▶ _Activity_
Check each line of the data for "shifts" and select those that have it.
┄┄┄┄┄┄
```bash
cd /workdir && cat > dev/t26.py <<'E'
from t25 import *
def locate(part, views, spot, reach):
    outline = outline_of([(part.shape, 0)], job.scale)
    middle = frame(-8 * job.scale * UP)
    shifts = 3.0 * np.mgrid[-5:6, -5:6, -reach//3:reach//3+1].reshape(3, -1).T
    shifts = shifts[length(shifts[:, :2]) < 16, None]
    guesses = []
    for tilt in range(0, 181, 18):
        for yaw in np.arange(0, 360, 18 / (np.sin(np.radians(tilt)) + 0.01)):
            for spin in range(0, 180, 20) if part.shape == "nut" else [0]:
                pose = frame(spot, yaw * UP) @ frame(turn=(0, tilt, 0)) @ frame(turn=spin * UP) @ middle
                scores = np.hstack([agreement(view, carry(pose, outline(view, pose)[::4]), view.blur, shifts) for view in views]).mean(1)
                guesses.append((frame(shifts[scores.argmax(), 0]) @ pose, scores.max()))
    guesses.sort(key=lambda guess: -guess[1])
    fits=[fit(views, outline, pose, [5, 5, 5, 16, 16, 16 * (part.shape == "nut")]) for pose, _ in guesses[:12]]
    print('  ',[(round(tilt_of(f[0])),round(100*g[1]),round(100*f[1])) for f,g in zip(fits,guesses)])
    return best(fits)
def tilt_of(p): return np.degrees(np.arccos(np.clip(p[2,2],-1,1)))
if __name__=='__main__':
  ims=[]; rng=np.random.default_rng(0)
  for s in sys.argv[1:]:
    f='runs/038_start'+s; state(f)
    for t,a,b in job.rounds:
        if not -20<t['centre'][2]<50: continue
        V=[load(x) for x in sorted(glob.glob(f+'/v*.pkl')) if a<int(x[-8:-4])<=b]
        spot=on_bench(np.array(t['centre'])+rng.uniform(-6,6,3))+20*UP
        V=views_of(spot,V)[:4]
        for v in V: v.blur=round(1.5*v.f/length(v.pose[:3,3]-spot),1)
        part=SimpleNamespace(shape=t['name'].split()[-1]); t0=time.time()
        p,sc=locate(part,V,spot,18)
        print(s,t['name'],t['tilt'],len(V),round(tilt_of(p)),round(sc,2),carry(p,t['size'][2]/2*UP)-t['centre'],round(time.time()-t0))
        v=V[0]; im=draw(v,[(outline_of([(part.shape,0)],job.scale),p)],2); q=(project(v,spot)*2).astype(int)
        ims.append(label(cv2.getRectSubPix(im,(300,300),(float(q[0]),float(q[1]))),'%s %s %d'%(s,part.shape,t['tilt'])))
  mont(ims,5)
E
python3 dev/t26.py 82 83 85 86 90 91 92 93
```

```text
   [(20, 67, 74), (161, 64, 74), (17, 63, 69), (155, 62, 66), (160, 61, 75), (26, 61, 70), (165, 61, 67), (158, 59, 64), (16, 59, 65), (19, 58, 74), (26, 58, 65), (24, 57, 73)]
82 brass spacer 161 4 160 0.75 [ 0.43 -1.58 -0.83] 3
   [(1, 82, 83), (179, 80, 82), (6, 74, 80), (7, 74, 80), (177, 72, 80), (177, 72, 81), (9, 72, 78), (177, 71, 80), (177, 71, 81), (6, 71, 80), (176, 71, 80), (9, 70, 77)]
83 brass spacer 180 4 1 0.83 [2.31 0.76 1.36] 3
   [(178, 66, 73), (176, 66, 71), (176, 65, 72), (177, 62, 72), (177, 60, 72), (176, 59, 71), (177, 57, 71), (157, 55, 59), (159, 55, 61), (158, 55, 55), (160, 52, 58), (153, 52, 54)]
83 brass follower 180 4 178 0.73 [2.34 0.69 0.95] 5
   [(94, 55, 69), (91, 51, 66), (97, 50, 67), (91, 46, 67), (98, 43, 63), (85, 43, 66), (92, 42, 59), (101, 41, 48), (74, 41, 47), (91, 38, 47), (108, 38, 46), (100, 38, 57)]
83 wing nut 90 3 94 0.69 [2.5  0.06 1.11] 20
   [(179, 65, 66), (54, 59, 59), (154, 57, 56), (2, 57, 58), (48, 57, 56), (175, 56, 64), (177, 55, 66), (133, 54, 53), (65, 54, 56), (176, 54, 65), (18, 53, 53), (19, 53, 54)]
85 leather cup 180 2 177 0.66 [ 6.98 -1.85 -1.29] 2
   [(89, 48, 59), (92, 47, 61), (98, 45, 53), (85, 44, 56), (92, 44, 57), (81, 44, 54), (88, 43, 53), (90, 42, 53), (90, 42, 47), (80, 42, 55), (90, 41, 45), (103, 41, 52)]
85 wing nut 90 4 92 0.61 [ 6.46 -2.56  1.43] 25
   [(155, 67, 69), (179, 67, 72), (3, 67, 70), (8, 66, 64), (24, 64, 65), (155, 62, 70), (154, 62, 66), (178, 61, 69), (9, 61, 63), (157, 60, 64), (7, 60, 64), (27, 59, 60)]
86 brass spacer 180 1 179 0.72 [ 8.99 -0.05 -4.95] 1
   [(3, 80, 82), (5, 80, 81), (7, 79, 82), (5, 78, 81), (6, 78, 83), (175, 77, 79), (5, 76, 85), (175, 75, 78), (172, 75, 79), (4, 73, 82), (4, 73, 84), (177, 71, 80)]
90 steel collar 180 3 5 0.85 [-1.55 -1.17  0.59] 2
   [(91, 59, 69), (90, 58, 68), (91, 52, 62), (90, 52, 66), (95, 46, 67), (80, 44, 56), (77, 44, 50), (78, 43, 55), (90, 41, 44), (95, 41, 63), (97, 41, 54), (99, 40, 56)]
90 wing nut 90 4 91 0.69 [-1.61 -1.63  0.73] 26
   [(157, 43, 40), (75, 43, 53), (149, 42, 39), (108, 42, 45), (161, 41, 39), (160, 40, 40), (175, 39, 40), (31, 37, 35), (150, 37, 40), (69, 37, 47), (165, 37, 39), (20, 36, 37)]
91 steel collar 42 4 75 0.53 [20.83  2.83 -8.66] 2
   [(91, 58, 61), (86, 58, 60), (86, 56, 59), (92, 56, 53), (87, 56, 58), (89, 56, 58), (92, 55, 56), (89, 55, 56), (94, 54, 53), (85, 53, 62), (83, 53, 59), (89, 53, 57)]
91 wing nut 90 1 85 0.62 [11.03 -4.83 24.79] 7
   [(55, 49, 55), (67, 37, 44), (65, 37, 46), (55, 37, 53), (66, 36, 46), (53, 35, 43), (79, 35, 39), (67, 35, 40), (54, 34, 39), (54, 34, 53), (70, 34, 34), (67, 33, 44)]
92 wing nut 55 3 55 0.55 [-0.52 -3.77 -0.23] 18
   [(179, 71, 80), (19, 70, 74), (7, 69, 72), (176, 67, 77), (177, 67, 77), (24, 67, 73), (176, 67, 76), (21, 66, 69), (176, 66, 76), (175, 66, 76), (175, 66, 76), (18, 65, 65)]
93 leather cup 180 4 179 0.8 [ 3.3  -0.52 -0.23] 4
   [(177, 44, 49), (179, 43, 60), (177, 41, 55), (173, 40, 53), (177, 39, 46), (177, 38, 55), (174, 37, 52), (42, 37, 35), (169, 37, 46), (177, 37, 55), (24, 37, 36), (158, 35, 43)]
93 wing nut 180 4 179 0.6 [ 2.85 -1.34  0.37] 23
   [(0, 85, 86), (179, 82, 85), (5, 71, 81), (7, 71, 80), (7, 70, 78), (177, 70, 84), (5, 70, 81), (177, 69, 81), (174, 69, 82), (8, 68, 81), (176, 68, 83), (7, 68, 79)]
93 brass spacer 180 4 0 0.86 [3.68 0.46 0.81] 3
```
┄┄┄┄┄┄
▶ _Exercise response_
    shifts = 3.0 * np.mgrid[-5:6, -5:6, -reach//3:reach//3+1].reshape(3, -1).T
    shifts = shifts[length(shifts[:, :2]) < 16, None]
                scores = np.hstack([agreement(view, carry(pose, outline(view, pose)[::4]), view.blur, shifts) for view in views]).mean(1)
                guesses.append((frame(shifts[scores.argmax(), 0]) @ pose, scores.max()))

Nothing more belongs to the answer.